Let $z\in Z$, with $\lVert z\rVert=1$ for simplicity. Pick any $\varepsilon>0$, and let $w_0\in W$ with $\lVert w_0\rVert<(1+\varepsilon)$ and $\lVert Qw_0-z_0\rVert<\varepsilon$. Let $z_1=z_0-Qw_0$, so $\lVert z_1\rVert<\varepsilon$.
Now, for $k=1$, $2$, …, assume that $z_k$ is given, and pick $w_k\in W$ with $\lVert w_k\rVert<2\lVert z_k\rVert$ and $\lVert Qw_k-z_k\rVert<2^{-k}\varepsilon$. Let $z_{k+1}=z_k-Qw_k$.

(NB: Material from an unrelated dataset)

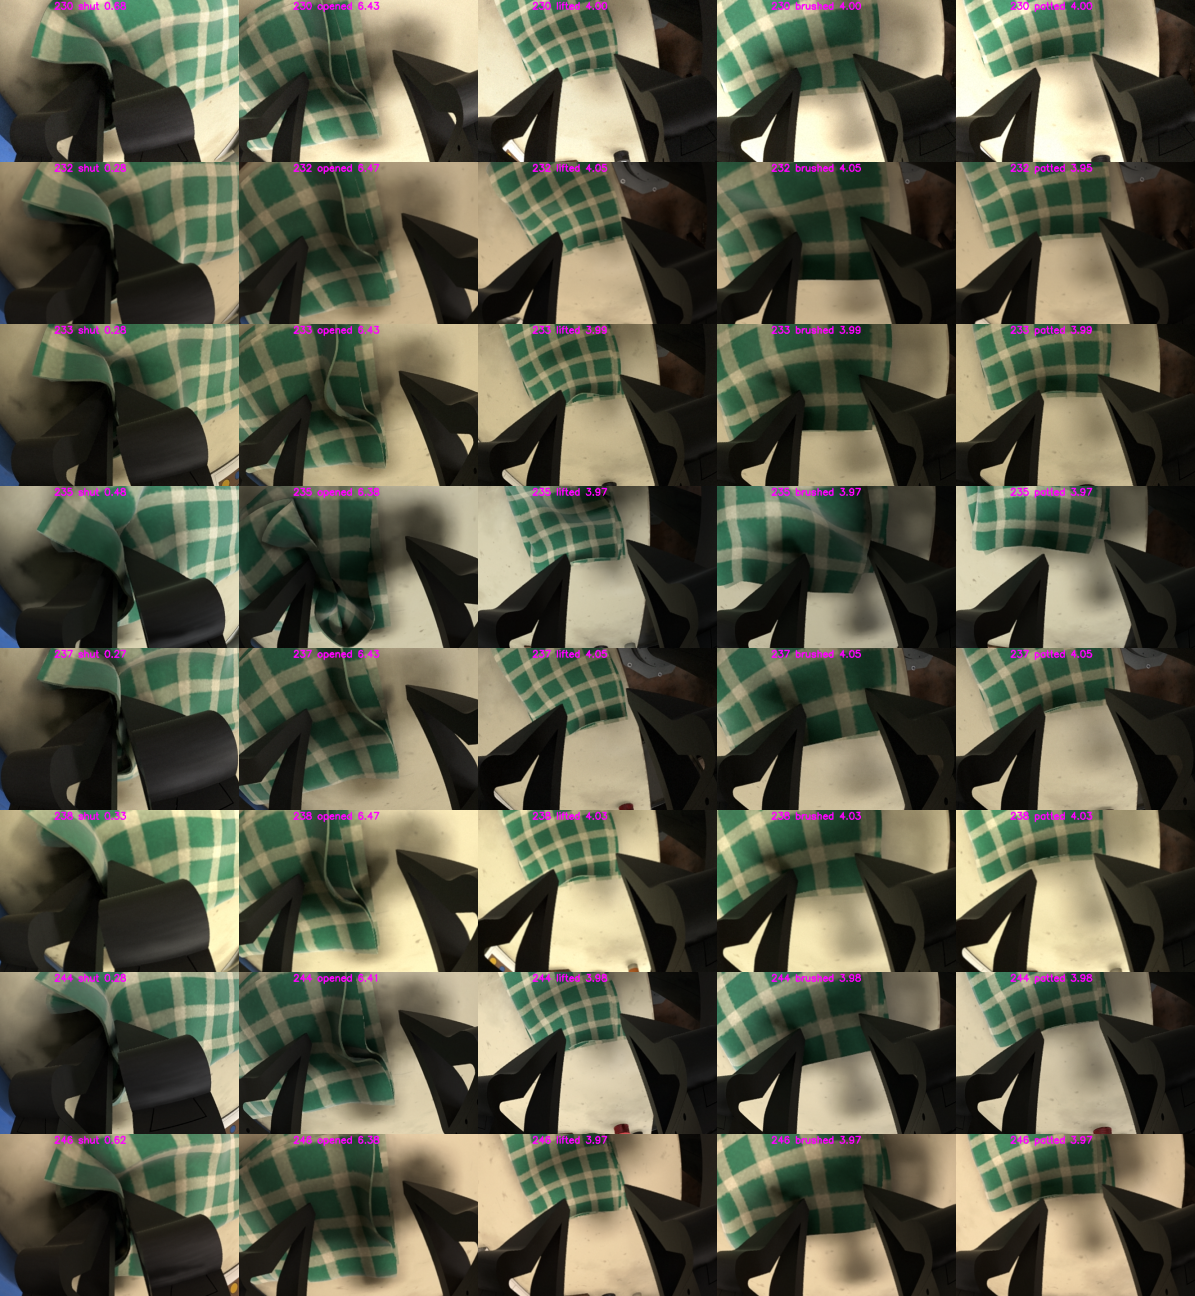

Note that $\lVert z_k\rVert<2^{1-k}\varepsilon$, and so $\lVert w_k\rVert<2^{2-k}\varepsilon$, for all $k\ge1$. We find therefore
$$z=z_0=Qw_0+z_1=Qw_0+Qw_1+z_2=\ldots=Q\sum_{k=0}^\infty w_k $$ where $$\Bigl\lVert\sum_{k=0}^\infty w_k\rVert\le \sum_{k=0}^\infty\lVert w_k\rVert < (1+\varepsilon)+\sum_{k=1}^\infty 2^{2-k}\varepsilon=1+5\varepsilon.$$ It follows that $Q$ is surjective, and $\lVert z\rVert\ge\inf\{\lVert w\rVert\in W\colon Qw=z\}$ for all $z\in Z$. The opposite inequality follows from $\lVert Q\rVert=1$.